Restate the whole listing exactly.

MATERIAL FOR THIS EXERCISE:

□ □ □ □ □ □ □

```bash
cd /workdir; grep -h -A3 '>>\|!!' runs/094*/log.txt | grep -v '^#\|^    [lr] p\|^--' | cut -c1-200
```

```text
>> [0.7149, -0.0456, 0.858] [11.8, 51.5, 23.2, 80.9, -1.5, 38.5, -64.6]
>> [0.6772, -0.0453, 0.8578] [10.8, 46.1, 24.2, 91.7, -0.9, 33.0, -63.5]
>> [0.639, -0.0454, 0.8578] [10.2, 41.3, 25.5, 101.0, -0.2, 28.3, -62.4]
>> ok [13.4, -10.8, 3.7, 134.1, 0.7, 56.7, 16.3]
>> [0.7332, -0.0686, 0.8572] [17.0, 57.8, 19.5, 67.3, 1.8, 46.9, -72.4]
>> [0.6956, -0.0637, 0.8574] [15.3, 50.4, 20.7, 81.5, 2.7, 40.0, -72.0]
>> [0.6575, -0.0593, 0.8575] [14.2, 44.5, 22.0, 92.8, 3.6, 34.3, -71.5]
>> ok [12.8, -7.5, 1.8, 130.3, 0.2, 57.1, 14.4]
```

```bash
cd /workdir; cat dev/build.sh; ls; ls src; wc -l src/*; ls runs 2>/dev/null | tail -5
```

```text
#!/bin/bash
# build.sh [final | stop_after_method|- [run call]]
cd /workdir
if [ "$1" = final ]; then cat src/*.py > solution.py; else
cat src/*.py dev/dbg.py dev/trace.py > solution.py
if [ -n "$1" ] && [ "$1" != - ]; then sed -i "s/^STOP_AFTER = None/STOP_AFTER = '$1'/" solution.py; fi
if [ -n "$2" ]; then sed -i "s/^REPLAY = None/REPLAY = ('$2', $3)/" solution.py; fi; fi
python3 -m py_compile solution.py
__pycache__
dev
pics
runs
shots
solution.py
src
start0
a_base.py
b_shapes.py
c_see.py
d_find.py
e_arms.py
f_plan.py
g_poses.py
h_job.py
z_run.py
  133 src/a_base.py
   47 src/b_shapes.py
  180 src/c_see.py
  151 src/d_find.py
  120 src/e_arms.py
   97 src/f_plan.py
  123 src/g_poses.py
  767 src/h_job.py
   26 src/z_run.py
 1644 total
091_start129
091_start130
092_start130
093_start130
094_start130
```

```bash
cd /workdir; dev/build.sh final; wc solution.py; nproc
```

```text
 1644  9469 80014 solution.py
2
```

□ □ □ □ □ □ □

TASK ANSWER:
```bash
cd /workdir; grep -h -A3 '>>\|!!' runs/094*/log.txt | grep -v '^#\|^    [lr] p\|^--' | cut -c1-200
```

```text
>> [0.7149, -0.0456, 0.858] [11.8, 51.5, 23.2, 80.9, -1.5, 38.5, -64.6]
>> [0.6772, -0.0453, 0.8578] [10.8, 46.1, 24.2, 91.7, -0.9, 33.0, -63.5]
>> [0.639, -0.0454, 0.8578] [10.2, 41.3, 25.5, 101.0, -0.2, 28.3, -62.4]
>> ok [13.4, -10.8, 3.7, 134.1, 0.7, 56.7, 16.3]
>> [0.7332, -0.0686, 0.8572] [17.0, 57.8, 19.5, 67.3, 1.8, 46.9, -72.4]
>> [0.6956, -0.0637, 0.8574] [15.3, 50.4, 20.7, 81.5, 2.7, 40.0, -72.0]
>> [0.6575, -0.0593, 0.8575] [14.2, 44.5, 22.0, 92.8, 3.6, 34.3, -71.5]
>> ok [12.8, -7.5, 1.8, 130.3, 0.2, 57.1, 14.4]
```

```bash
cd /workdir; cat dev/build.sh; ls; ls src; wc -l src/*; ls runs 2>/dev/null | tail -5
```

```text
#!/bin/bash
# build.sh [final | stop_after_method|- [run call]]
cd /workdir
if [ "$1" = final ]; then cat src/*.py > solution.py; else
cat src/*.py dev/dbg.py dev/trace.py > solution.py
if [ -n "$1" ] && [ "$1" != - ]; then sed -i "s/^STOP_AFTER = None/STOP_AFTER = '$1'/" solution.py; fi
if [ -n "$2" ]; then sed -i "s/^REPLAY = None/REPLAY = ('$2', $3)/" solution.py; fi; fi
python3 -m py_compile solution.py
__pycache__
dev
pics
runs
shots
solution.py
src
start0
a_base.py
b_shapes.py
c_see.py
d_find.py
e_arms.py
f_plan.py
g_poses.py
h_job.py
z_run.py
  133 src/a_base.py
   47 src/b_shapes.py
  180 src/c_see.py
  151 src/d_find.py
  120 src/e_arms.py
   97 src/f_plan.py
  123 src/g_poses.py
  767 src/h_job.py
   26 src/z_run.py
 1644 total
091_start129
091_start130
092_start130
093_start130
094_start130
```

```bash
cd /workdir; dev/build.sh final; wc solution.py; nproc
```

```text
 1644  9469 80014 solution.py
2
```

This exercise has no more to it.